A constant measure for mass is inertia, which, as noted above, is the tendency of the motion of a mass, or its rest, to remain unchanged unless a force is applied. Even in outer space, objects retain their inertial mass. In a rocket in space, a large piece of iron may float. But to get it to move requires a force applied to the object. And once it starts moving, to stop the motion requires another force to be applied in the opposite direction.

The kilogram (kg) is the unit of mass in the International System of Units (the metric system), referred to by its French acronym SI. One kilogram of mass weighs 2.2 pounds at the surface of the Earth.

The SI measures length in meters (m), with one meter equal to approximately 39 inches, and measures time in seconds.

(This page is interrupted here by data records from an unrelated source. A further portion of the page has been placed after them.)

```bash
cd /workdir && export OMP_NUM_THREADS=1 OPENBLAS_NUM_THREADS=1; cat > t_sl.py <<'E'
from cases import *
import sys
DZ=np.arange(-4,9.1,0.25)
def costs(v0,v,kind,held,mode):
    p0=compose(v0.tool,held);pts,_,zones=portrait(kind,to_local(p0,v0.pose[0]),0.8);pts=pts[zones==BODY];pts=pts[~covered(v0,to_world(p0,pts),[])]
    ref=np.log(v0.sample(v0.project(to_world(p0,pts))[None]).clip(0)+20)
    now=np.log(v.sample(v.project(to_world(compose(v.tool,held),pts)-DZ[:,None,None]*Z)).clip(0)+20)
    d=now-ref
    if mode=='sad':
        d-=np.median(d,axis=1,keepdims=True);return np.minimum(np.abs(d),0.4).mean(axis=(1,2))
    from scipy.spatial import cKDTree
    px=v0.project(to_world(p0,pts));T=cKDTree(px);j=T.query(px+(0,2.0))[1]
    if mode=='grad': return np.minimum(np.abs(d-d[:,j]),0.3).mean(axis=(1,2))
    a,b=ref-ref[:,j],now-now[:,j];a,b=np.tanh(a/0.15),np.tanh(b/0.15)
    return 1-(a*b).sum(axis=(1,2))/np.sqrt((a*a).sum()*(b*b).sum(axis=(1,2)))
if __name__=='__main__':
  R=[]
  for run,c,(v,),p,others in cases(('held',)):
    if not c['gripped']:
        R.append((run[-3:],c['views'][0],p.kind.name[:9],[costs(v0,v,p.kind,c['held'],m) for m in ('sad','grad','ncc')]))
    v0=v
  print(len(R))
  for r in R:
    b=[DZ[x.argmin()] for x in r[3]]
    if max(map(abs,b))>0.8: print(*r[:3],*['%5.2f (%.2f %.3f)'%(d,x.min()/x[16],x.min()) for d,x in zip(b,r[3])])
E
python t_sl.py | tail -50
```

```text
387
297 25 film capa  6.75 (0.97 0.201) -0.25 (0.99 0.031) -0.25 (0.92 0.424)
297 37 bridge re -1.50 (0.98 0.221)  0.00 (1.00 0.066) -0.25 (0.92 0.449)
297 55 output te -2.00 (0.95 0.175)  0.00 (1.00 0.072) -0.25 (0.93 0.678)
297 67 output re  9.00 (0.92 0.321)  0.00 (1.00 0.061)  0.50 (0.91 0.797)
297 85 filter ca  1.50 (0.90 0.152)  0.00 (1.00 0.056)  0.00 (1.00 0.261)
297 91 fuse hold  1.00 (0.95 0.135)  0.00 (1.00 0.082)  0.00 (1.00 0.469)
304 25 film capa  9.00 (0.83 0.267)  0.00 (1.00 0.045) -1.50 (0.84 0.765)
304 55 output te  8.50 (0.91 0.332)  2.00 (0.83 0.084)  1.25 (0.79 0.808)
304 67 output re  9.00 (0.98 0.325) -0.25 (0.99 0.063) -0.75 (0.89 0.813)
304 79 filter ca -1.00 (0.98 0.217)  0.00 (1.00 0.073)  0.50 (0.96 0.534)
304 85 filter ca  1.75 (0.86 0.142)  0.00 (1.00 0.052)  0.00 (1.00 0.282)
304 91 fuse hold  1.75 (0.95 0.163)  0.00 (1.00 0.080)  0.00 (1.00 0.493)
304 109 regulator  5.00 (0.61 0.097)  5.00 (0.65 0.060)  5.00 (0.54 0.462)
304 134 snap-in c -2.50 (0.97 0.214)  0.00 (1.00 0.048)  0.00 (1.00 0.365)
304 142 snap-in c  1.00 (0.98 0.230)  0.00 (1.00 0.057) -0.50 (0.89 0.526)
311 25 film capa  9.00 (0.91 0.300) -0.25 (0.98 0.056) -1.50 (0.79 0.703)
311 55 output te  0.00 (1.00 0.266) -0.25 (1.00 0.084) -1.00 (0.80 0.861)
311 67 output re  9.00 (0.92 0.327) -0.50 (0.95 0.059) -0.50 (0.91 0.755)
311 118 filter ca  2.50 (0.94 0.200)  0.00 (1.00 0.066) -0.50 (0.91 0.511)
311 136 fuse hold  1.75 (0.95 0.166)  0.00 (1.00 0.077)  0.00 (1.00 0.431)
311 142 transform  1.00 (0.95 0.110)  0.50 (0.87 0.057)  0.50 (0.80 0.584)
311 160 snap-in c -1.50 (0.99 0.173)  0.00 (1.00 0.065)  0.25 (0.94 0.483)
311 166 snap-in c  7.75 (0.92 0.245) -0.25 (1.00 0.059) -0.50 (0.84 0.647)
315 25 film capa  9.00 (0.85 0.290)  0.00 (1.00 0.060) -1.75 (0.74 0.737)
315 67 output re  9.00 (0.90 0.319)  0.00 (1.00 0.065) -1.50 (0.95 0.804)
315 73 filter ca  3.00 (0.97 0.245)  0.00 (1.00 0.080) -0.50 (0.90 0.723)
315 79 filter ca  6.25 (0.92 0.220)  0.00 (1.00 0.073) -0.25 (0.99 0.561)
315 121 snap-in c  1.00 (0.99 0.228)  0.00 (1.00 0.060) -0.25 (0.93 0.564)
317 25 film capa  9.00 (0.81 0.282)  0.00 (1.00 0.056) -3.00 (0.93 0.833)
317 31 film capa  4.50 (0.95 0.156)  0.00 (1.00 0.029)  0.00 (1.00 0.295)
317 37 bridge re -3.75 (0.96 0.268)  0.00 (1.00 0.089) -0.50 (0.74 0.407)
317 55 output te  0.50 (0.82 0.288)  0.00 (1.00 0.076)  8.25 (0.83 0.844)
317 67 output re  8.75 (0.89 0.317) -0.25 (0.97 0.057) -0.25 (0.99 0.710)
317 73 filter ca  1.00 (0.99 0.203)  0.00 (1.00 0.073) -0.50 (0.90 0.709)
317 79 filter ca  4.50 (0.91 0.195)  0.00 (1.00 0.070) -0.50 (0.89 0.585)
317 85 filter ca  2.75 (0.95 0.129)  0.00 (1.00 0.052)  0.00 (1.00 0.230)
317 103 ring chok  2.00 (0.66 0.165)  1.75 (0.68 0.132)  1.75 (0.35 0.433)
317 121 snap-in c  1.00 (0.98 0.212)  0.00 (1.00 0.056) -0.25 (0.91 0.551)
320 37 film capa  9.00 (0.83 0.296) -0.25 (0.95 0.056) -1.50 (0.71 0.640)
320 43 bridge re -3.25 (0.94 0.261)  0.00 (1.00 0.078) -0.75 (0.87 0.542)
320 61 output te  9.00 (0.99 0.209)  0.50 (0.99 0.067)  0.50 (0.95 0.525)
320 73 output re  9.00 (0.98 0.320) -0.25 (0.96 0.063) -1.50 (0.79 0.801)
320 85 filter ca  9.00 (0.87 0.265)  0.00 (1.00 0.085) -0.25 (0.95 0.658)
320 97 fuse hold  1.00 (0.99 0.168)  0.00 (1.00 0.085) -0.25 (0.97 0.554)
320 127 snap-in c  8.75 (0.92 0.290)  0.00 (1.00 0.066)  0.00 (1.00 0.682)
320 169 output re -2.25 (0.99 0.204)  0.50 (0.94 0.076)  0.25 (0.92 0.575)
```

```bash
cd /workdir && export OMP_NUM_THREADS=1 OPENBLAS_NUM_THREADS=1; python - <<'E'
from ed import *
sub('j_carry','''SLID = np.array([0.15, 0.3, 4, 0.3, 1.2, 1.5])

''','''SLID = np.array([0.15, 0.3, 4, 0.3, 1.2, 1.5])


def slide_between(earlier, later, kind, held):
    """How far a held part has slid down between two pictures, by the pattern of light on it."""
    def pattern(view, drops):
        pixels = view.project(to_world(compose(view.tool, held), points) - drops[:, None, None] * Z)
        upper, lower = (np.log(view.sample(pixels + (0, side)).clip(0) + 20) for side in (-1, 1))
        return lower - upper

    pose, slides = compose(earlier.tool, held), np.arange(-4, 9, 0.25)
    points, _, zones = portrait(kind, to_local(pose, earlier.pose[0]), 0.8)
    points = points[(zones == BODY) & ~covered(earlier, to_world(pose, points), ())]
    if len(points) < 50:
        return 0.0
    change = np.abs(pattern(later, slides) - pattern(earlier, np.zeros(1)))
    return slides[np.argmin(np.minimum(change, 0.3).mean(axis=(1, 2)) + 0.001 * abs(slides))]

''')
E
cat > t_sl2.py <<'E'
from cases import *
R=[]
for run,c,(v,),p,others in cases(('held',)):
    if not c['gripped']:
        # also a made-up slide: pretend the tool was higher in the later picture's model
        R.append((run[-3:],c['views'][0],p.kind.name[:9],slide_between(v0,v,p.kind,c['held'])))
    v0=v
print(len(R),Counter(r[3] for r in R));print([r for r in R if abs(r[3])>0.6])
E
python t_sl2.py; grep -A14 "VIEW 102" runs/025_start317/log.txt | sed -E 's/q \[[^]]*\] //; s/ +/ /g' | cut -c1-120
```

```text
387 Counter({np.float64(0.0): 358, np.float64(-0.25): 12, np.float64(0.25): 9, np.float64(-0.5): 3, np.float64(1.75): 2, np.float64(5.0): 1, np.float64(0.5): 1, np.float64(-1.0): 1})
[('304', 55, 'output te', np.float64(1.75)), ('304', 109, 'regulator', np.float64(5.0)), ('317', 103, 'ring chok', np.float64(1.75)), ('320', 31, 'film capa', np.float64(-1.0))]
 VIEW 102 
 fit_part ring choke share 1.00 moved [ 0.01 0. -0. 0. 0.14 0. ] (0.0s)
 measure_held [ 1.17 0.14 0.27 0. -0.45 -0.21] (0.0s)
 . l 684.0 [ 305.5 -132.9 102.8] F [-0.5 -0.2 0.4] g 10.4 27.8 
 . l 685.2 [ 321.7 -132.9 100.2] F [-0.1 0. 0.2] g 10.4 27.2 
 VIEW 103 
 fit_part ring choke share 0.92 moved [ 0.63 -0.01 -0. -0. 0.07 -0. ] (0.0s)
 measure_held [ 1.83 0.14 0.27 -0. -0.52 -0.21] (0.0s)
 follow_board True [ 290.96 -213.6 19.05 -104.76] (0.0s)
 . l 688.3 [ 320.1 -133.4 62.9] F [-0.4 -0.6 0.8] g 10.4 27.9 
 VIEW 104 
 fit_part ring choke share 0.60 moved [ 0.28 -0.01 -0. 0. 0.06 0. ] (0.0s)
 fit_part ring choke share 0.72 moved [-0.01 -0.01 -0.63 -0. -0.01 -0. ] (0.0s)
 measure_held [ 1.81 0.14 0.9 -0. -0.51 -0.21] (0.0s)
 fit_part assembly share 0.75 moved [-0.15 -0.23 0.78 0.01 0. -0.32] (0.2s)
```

Although mass, length and time appear as separate and distinct, there is an underlying reality concerning these units which is far more interesting. Physicist John Archibald Wheeler famously provided a layman’s glimpse into Einstein’s General Relativity by stating “mass tells space-time how to curve, and curved space-time tells mass how to move.” These effects are extremely small in ordinary experience on Earth, but they become important when planning space expeditions which must deal with rapid travel over long distances, with large masses such as planets, and with extended time frames, such as years, for flights. As an example, when an astronaut circles the Earth, his or her wristwatch will slow, so the astronaut loses several seconds of time with each revolution.